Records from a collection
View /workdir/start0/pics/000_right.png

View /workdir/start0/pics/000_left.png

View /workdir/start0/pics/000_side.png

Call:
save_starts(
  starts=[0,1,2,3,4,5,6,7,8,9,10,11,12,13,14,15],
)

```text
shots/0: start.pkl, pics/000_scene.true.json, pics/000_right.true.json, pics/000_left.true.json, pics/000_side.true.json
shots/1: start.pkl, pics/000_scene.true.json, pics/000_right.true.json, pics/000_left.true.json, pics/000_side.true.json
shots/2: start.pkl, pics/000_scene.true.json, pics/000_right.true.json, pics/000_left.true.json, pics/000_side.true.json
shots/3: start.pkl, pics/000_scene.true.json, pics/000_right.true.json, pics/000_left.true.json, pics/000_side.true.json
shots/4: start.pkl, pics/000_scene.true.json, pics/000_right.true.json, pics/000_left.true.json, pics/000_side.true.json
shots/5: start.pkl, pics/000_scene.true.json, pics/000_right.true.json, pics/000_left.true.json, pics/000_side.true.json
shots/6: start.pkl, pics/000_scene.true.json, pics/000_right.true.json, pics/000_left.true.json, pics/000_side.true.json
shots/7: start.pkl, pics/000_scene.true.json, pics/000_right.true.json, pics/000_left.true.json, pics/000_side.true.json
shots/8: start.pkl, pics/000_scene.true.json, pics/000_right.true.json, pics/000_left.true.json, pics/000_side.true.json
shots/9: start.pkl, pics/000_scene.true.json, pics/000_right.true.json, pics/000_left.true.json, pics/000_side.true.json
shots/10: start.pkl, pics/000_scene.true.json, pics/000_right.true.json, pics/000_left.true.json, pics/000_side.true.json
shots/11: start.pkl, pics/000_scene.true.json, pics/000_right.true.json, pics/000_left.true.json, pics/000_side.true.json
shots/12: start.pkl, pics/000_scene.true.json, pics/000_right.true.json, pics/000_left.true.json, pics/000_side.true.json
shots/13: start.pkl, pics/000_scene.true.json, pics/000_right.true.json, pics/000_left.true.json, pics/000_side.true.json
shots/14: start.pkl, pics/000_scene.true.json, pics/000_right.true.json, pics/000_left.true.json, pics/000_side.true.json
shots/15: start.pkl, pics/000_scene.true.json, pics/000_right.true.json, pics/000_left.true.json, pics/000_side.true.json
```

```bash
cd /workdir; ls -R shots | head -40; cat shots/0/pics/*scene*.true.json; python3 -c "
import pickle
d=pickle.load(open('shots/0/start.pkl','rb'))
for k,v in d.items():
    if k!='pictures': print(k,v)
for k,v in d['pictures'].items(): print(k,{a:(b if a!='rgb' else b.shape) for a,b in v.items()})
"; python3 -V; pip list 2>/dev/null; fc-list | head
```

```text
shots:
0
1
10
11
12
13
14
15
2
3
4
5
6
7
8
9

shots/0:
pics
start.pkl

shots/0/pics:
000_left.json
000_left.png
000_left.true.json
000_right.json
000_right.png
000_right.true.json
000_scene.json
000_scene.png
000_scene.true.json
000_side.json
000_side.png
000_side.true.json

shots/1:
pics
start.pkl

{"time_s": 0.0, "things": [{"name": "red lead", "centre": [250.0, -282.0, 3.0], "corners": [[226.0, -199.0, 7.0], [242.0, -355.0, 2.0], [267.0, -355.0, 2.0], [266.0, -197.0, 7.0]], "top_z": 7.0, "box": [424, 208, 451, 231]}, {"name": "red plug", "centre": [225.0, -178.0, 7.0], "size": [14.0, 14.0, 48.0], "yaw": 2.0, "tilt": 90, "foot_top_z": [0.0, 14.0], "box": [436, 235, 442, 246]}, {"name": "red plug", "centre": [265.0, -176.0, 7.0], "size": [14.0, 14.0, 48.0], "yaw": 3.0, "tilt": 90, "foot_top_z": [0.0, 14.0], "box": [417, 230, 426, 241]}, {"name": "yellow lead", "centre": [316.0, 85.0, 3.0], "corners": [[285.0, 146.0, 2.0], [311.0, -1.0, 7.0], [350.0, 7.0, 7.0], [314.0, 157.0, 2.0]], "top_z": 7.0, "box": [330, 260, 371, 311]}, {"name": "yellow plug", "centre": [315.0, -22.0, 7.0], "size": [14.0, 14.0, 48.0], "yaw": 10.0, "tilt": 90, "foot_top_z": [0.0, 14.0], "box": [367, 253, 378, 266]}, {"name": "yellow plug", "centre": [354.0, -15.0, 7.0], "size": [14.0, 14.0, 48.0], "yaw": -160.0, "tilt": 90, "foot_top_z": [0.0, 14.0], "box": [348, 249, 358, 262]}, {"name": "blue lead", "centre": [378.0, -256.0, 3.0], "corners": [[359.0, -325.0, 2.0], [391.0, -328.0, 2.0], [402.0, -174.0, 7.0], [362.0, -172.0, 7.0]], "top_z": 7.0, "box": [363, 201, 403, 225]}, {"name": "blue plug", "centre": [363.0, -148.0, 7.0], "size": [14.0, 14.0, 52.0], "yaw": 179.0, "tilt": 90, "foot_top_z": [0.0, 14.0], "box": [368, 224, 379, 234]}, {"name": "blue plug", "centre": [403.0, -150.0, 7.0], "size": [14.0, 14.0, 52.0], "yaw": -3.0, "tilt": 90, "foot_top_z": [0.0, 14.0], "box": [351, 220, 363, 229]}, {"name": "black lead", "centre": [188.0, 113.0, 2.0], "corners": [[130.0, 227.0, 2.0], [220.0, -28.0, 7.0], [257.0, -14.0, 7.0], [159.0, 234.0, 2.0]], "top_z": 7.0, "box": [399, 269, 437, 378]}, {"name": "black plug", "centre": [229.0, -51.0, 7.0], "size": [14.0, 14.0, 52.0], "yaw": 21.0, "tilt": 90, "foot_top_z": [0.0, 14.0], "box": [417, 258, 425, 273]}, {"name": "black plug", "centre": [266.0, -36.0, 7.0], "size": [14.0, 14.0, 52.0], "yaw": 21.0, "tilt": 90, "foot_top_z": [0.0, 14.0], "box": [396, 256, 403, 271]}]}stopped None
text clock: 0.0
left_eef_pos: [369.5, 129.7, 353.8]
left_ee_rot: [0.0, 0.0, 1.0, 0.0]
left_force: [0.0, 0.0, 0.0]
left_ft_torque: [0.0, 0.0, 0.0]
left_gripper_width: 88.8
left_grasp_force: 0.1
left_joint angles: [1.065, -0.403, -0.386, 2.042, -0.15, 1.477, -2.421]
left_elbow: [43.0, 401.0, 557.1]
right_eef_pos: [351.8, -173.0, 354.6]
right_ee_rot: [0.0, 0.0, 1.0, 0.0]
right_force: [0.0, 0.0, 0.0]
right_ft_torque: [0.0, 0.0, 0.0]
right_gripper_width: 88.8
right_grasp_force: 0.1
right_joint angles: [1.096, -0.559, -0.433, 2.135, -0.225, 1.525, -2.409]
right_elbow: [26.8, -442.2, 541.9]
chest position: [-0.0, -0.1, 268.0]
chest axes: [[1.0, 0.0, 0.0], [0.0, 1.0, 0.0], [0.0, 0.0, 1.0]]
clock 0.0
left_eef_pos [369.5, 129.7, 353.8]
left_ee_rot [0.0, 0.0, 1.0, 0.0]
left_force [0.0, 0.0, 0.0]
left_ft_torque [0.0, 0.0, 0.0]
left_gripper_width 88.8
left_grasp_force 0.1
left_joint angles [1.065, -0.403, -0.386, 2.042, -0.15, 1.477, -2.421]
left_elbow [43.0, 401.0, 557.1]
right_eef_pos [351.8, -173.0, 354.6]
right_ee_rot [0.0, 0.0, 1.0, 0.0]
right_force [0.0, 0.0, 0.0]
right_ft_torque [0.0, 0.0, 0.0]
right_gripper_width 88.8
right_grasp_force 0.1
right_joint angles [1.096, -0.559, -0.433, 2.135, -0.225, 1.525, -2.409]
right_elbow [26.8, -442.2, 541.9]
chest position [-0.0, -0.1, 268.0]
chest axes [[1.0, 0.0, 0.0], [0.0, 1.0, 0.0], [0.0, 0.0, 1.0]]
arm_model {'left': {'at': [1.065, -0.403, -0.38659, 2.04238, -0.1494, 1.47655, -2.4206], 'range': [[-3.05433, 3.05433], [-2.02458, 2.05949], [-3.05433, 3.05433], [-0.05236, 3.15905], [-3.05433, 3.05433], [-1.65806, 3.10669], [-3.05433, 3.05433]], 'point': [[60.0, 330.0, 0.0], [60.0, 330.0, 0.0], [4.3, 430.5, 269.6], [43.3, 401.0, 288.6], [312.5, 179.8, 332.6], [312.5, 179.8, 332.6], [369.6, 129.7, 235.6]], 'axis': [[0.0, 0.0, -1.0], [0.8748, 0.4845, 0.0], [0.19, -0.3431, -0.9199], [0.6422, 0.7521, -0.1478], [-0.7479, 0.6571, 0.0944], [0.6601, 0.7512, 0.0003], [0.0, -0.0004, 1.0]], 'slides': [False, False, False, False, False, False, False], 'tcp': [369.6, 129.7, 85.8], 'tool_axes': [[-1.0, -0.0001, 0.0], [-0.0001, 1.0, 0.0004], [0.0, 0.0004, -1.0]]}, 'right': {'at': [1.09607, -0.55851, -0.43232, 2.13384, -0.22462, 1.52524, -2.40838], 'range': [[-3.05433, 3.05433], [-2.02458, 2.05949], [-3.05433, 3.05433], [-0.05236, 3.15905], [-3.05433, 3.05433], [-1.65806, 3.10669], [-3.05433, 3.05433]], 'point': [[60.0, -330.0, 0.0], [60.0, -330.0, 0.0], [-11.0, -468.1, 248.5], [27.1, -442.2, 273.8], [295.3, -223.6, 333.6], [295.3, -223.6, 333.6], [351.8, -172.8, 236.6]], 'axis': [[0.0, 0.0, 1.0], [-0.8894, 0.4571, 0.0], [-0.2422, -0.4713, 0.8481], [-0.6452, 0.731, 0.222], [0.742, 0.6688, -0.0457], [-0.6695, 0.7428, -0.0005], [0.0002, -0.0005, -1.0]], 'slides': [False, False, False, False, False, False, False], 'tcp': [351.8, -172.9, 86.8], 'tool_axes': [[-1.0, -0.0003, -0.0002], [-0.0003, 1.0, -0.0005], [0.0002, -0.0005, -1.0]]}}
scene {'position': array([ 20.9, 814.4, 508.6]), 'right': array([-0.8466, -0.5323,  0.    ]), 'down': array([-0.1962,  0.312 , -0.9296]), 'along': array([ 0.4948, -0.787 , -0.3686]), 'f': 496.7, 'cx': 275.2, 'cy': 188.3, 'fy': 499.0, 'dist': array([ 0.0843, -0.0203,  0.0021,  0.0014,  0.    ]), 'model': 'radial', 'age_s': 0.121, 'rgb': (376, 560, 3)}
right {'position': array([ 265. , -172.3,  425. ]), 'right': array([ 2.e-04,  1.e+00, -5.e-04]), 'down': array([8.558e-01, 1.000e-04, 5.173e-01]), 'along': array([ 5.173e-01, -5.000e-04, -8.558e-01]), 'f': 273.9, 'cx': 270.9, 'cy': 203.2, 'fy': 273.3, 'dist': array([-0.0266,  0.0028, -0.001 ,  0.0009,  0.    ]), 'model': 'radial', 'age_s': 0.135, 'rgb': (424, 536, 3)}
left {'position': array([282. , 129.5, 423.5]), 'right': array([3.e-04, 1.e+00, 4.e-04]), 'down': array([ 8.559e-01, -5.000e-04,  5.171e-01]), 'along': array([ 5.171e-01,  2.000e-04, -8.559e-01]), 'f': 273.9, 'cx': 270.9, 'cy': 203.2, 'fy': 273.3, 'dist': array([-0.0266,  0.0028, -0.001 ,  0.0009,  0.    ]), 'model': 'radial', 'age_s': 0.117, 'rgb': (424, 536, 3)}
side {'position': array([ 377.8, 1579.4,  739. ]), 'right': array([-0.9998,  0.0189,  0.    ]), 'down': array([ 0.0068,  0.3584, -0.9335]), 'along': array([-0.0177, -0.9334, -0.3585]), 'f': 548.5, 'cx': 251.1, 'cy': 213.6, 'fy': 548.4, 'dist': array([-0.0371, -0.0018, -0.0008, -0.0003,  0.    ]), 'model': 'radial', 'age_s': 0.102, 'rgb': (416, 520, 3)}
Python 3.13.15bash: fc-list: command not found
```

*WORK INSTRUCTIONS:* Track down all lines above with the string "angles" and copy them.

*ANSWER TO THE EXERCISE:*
left_joint angles: [1.065, -0.403, -0.386, 2.042, -0.15, 1.477, -2.421]
right_joint angles: [1.096, -0.559, -0.433, 2.135, -0.225, 1.525, -2.409]
left_joint angles [1.065, -0.403, -0.386, 2.042, -0.15, 1.477, -2.421]
right_joint angles [1.096, -0.559, -0.433, 2.135, -0.225, 1.525, -2.409]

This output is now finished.